Сидим на каком-то бревне, невозможном бы в Германской империи, – совсем пресненском! – друг с другом и без зверей, и вдруг, как в прорвавшуюся плотину – повесть о молодом Блоке, его молодой жене и о молодом нем-самом. Лихорадочная повесть, сложнейшая бесфабульная повесть сердца, восстановить которую совершенно не могу и оставшаяся в моих ушах и жилах каким-то малярийным хинным звоном, с обрывочными видениями какой-то ржи – каких-то кос – чьего-то шелкового пояса – ранний Блок у него вставал добрым молодцем из некрасовской «Коробушки», иконописным ямщиком с лукутинской табакерки, – чем-то сплошь-цветным, совсем без белого, и – сцена меняется – Петербург, метель, синий плащ… вступление в игру юного гения, демона, союз трех, смущенный союз двух, неосуществившийся союз новых двух – отъезды – приезды – точное чувство, что отъездов в этой встрече было больше, чем приездов, может быть, оттого, что приезды были короткие, а отъезды – такие длинные, начинавшиеся с самой секунды приезда и все оттягиваемые, откладываемые до мгновения внезапного бегства… Узел стягивается, все в петле, не развязать, не разрубить. И последнее, отчетливо мною помнимое слово:
– Я очень плохо с ней встретился в последний раз. В ней ничего от прежней не осталось. Ничего. Пустота.

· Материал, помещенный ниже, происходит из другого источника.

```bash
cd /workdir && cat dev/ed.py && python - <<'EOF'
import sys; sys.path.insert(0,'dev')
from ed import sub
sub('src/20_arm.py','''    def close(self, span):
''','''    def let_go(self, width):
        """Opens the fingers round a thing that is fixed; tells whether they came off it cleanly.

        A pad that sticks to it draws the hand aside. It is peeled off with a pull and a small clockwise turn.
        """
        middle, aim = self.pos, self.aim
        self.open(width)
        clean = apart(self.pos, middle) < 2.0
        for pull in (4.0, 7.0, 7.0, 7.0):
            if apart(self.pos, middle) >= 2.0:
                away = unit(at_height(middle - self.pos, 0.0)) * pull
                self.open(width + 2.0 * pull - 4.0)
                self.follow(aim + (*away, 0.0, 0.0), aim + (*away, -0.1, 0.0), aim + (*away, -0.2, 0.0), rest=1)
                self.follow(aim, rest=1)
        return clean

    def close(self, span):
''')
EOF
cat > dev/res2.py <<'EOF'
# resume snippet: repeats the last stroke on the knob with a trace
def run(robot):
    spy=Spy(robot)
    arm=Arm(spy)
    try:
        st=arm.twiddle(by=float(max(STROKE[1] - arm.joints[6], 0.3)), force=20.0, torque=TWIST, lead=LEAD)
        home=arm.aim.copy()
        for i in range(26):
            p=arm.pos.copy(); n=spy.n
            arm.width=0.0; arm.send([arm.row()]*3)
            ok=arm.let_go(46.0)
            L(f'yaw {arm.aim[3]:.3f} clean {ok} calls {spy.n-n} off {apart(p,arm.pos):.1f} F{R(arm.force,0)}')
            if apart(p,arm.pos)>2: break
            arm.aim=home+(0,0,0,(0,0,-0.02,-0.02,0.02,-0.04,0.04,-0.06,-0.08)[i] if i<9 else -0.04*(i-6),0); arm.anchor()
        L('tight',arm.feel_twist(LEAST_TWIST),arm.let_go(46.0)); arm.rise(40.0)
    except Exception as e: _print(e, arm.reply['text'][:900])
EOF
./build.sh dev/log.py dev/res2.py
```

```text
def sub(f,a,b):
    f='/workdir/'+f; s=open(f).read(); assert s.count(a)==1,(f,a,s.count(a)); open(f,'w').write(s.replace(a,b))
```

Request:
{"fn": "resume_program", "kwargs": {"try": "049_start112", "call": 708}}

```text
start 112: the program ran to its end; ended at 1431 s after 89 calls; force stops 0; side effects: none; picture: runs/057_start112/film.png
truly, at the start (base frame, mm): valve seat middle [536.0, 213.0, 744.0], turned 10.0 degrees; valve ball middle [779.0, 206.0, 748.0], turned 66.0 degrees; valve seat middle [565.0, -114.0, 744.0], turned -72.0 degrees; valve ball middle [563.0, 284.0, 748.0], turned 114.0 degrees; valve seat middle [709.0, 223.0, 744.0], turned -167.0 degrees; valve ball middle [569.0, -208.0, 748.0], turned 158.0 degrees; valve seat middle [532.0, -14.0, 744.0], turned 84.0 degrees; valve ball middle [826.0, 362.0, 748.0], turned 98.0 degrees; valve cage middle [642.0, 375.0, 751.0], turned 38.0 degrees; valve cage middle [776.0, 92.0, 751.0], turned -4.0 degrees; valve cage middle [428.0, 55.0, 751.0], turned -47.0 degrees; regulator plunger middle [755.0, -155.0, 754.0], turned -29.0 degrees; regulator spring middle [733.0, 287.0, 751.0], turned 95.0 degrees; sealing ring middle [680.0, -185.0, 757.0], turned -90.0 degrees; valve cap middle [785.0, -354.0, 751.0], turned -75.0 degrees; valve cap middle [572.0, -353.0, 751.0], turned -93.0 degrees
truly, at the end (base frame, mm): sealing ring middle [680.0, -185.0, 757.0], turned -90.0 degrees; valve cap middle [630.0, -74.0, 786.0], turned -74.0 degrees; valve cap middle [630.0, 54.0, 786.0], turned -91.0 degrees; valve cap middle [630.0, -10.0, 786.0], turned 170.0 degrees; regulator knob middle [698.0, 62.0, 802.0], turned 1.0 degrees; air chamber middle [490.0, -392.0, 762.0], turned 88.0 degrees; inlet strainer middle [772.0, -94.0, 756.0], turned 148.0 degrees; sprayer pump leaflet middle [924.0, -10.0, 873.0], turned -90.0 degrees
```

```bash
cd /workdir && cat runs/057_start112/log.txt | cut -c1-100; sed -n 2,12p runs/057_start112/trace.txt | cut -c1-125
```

Тут же я впервые узнала о сыне Любови Димитриевны, ее собственном, не блоковском, не беловском – Митьке, о котором так пекся Блок: «Как мы Митьку будем воспитывать?» – и которого так сердечно оплакивал в стихах, кончающихся обращением к Богу:
Нет, над младенцем, над блаженнымСтоять я буду без тебя!
Строки, которых я никогда не читаю без однозвучащих во мне строк пушкинской эпитафии первенцу Марии Раевской:
С улыбкой он глядит в изгнание земное,Благословляет мать и молит за отца.
Помню еще одно: что слово «любовь» в этой сложнейшей любовной повести не было названо ни разу, – только подразумевалось, каждый раз благополучно миновалось, в последнюю секунду заменялось – ближайшим и отдаляющим, так что я несколько раз в течение рассказа ловила себя на мысли: «Что ж это было?» – именно на мысли, ибо чувством знала: то. Убеждена, что так же обходилось, миновалось, заменялось, не называлось оно героями и в жизни. Такова была эпоха. Таковы были тогда души. Лучшие из душ. Символизм меньше всего литературное течение.
И – еще одно. Если нынешние не говорят «люблю», то от страха, во-первых – себя связать, во-вторых – передать: снизить себе цену. Из чистейшего себялюбия. Те – мы – не говорили «люблю» из мистического страха, назвав, убить любовь, и еще от глубокой уверенности, что есть нечто высшее любви, от страха это высшее – снизить, сказав «люблю» – недодать.
Оттого нас так мало и любили.
Тогда же, в Zoo, я узнала, что «Синий плащ», всей Россией до тоски любимый…
Я звал тебя, но ты не оглянулась,Я слезы лил, но ты не снизошла,Ты в синий плащ печально завернулась,В сырую ночь ты из дому ушла… –
синий плащ Любови Димитриевны. «О, он всю жизнь о ней заботился, как о больной, ее комната всегда была готова, она всегда могла вернуться… отдохнуть… но то было разбито, жизни шли врозь и никогда больше не сошлись».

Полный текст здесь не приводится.